The Role of JOE in your Marketing Stack with Apoorv Durga, PhD
by Alfie Powell, on 9 July, 2021
Customer journeys are becoming more and more complex and they’re no longer linear.
Through the various touch points in a customer’s journey with your company, they should always feel like they’re talking to and dealing with the same brand.
This doesn't always happen though - various branches of the same business can have entirely different tones and approaches to their CX, which can be absolutely detrimental to closing a buyer’s loop.
On the off chance that your firm suffers from the fragmentation of silos and generally disjointed customer journey, Apoorv Durga, PhD, Vice President Research and Advisory at The Real Story Group, spoke at our wonderful Mini #MarTechFest Dial Up about how you can amend this and how something called JOE can fit into your marketing stack.
First of all, what is JOE?
JOE stands for Journey Orchestration Engine, and is another martech solution to add to your stack. JOE allows users to set specific goals that automation wouldn't be able to achieve by using machine learning.

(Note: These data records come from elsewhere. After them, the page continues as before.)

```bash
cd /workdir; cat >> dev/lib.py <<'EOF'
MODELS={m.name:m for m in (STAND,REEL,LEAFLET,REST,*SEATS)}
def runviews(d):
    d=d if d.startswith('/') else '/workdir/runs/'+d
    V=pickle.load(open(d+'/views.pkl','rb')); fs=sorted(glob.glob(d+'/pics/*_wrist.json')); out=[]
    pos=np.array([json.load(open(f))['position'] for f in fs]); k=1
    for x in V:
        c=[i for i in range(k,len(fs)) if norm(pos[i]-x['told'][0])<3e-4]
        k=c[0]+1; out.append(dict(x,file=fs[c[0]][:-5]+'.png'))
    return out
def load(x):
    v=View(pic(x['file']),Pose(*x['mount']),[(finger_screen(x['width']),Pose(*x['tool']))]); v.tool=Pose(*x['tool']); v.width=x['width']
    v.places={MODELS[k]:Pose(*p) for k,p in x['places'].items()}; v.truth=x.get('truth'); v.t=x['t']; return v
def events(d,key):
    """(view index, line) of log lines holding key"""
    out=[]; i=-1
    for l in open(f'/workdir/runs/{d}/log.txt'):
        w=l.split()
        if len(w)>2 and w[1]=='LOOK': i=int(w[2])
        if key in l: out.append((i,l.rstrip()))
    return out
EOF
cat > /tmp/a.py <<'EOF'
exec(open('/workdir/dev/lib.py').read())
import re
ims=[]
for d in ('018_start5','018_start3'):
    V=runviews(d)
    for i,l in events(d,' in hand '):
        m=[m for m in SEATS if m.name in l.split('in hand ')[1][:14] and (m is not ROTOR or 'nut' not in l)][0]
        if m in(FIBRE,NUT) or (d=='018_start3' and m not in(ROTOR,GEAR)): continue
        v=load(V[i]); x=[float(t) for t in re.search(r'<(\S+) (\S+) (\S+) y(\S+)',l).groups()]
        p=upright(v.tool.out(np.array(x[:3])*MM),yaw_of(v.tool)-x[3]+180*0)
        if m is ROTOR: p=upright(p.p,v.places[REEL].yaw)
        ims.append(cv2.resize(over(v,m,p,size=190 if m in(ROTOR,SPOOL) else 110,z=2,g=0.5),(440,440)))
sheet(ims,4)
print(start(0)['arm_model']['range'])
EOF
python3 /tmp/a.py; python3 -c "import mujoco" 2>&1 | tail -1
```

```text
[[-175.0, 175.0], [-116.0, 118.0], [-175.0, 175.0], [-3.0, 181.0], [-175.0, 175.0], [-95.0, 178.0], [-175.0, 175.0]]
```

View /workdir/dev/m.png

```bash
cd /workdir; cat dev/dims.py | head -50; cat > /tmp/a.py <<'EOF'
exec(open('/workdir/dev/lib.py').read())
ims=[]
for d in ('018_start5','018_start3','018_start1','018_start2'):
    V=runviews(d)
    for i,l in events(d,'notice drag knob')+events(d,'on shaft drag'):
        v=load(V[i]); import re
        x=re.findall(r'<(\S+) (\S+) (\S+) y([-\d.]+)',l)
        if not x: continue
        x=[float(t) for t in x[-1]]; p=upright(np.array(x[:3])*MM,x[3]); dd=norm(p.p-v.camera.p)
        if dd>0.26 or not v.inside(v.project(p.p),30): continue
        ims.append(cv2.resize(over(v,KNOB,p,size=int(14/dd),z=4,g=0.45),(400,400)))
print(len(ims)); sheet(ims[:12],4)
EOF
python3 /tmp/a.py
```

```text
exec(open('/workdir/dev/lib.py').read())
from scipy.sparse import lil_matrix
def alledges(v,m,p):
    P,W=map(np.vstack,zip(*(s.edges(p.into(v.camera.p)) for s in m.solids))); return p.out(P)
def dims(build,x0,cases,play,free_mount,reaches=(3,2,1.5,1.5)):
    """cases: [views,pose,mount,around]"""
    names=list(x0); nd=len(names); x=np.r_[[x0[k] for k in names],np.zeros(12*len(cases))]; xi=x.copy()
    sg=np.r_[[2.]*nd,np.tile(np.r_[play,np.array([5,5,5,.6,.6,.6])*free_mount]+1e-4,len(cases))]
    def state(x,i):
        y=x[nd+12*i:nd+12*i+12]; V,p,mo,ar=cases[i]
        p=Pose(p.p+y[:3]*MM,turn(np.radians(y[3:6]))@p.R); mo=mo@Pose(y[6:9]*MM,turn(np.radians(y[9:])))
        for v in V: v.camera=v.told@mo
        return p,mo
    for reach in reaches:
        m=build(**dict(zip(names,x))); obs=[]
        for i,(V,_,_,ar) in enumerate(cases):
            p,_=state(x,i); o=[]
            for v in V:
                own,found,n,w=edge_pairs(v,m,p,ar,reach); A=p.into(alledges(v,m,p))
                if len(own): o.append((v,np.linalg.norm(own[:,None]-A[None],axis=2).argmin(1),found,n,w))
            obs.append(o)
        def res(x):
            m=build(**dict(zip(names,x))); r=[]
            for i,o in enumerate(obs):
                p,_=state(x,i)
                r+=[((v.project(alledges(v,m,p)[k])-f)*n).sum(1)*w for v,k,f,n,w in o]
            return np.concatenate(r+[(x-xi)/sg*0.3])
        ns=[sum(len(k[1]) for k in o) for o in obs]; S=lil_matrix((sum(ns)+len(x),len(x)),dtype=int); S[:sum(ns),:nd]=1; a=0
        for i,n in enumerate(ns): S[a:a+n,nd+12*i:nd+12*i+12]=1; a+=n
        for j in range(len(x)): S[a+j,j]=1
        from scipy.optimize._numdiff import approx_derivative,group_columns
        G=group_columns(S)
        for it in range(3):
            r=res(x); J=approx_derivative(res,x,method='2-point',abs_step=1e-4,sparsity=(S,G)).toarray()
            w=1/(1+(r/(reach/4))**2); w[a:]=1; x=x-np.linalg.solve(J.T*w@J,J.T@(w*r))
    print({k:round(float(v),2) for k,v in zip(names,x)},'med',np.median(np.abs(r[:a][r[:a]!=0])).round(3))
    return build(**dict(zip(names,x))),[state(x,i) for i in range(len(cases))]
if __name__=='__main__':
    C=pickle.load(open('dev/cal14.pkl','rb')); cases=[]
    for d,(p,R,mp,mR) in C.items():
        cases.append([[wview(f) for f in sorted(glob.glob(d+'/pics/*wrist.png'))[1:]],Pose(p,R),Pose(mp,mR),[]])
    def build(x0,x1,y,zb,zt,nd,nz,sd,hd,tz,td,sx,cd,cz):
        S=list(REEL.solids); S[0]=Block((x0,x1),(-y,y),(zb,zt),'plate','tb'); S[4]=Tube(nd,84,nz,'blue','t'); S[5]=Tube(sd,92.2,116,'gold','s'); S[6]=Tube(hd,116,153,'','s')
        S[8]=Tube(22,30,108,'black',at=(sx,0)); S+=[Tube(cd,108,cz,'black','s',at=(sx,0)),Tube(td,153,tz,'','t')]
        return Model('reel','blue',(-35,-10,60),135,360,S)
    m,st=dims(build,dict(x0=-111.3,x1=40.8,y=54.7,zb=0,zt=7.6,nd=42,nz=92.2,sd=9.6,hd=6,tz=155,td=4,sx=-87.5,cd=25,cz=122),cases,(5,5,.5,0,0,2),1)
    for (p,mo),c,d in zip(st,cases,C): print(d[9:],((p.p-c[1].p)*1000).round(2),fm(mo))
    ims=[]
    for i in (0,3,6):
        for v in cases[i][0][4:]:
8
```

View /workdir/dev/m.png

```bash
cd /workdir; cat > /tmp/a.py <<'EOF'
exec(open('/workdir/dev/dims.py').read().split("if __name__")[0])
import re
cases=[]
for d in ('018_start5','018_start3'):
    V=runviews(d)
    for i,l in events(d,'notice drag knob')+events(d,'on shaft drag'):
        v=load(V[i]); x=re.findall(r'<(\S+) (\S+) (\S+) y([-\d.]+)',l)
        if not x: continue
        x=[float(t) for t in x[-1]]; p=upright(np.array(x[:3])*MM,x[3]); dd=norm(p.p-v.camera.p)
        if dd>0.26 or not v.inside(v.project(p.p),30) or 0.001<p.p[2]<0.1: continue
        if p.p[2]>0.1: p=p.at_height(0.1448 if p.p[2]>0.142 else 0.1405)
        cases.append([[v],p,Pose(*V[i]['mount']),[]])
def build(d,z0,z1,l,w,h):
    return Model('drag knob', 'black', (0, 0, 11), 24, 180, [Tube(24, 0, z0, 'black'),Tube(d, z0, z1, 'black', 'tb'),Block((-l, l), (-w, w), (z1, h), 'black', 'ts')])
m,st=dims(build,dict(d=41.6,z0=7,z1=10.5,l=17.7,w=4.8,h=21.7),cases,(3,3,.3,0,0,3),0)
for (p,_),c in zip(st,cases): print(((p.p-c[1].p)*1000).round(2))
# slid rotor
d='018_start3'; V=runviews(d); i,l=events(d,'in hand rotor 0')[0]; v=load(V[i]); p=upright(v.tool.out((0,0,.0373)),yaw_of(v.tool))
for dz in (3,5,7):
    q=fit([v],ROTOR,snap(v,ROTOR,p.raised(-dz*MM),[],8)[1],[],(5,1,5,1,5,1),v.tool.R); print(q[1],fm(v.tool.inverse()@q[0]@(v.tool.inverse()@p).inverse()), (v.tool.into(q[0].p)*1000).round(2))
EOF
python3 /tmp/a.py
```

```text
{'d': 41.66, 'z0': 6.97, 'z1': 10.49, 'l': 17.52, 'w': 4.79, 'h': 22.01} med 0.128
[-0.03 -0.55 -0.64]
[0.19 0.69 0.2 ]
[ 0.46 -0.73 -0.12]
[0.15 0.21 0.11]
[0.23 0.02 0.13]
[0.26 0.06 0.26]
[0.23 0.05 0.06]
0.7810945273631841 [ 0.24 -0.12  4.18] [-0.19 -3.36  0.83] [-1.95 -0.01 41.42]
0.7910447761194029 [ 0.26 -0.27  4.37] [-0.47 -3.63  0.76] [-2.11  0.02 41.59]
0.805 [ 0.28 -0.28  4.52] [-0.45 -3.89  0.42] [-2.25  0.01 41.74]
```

The solution looks at certain processes and actions that worked on other prospects - and ultimately turned them into customers - and then suggests them to similar-minded prospects who have not yet been swayed.
Having a personal customer journey is all well and good, but having an adaptable journey, using machine learning and intelligence is far more effective and generally more manageable once you get the hang of it.
A campaign and journey should be able to change according to all steps a customer takes; whether they're a prospect, a first-time customer, a returning customer, or have fallen out of the loop altogether.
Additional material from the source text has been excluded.